Nations worldwide remain focused on stabilizing their domestic economies, and exports are rapidly being recognized as a means of boosting profitability. The Export-Import Bank of the United States recently revealed its contribution of over USD 1 billion to the United States Treasury’s general fund for the year 2013, making the bank a federal agency that generates substantial profits for taxpayers. In the wake of a disruptive government shutdown and insecurity over the federal debt ceiling, these export revenues facilitate greater confidence in the federal government, and its efforts to re-stabilize the economy.
Exports were credited for pulling Spain out of a recession that has lasted for two years, illustrating the value of exports for countries wishing to solidify economies destabilized by the 2008 financial crisis. Since the beginning of 2008, Spain’s economy has shrunk by 7.5 percent. However, exports in that same period have seen an increase of 14.6 percent and now encompass a third of total domestic output. Arcano economist Ignacio del Torre notes, “After recently implemented reforms, Spain has become an export powerhouse.” With this trend continuing – Spain saw a further increase of 6.6 percent from January to August, comparative to the same period in 2013 – the correlation between increased exports and a stronger economy becomes easily apparent. While stagnant unemployment levels of 26 percent still pose challenges to Spain’s economic recovery, the growing power of Spanish exports may provide a favorable catalyst for domestic growth.

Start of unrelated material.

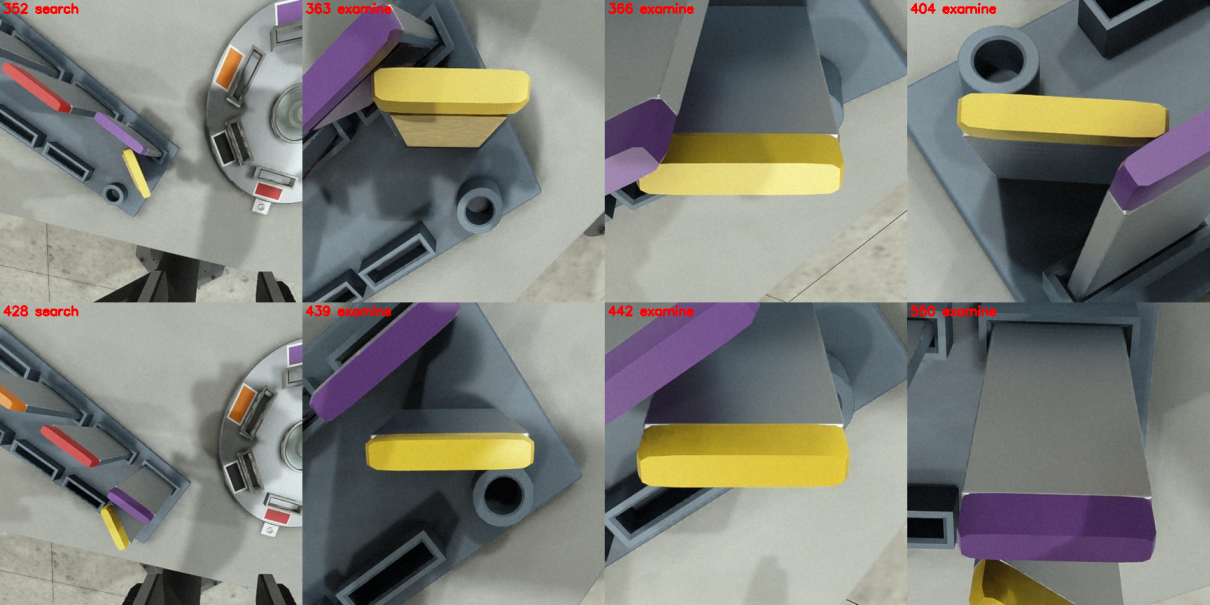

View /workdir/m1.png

Vietnam is also experiencing a steady increase in export profits; the Southeast Asian country is slated to generate USD 131 billion in exports by FYE13 – an unprecedented increase of 14 percent in this year alone. Largely fueled by an increase in processed electronic goods, the growth of Vietnamese exports is also credited for tripling the country’s GDP growth rate of 5.14 percent. Adam McCarty, an economist at Mekong Economics, states, “Export-oriented production is still going along well, particularly in electronics,” noting “It’s the state-owned enterprises and the banking sector that keep growth from returning to past levels.” For many countries worldwide, exports appear to be an invaluable support for still-recovering economies.
The value of exports to the domestic economy has not gone unnoticed by other nations worldwide; many countries, such as the Netherlands and Germany, are trying to expand and streamline their ability to export goods. The Netherlands’ export credit agency, Atradius, has recently broadened its export credit services to financial institutions outside of the Organization for Economic Co-operation and Development (OECD). Even Germany, widely recognized as deeply export-oriented, has been asked to streamline its current export credit agency administration, as multiple major exporters request the flexibility and efficiency to handle larger and more plentiful deals. CC Solutions understands the critical value of exports in restoring our global economy, and specializes in maximizing efficiency and financeable content in export loan transactions. We are dedicated to the optimization of export industries worldwide and welcome the positive effects of increased exports on domestic and international economies.
In Other ECA News:
The Export-Import Bank of China and Vnesheconombank, a Russian development bank, have signed a framework agreement for a USD 700 million credit facility to cultivate trade between the two nations.
Finnvera, Finland’s export credit agency, has extended a guarantee exceeding USD 950 million for a loan issued by Sberbank for the Tominskoe Porphyry Copper Deposit Development Project in Russia’s Chelyabinsk region.
The Export-Import Bank of Korea has guaranteed USD 117 million to Daewoo Engineering & Construction for the Akkas Gas Field project in Iraq. The guarantee will help construct a central processing facility.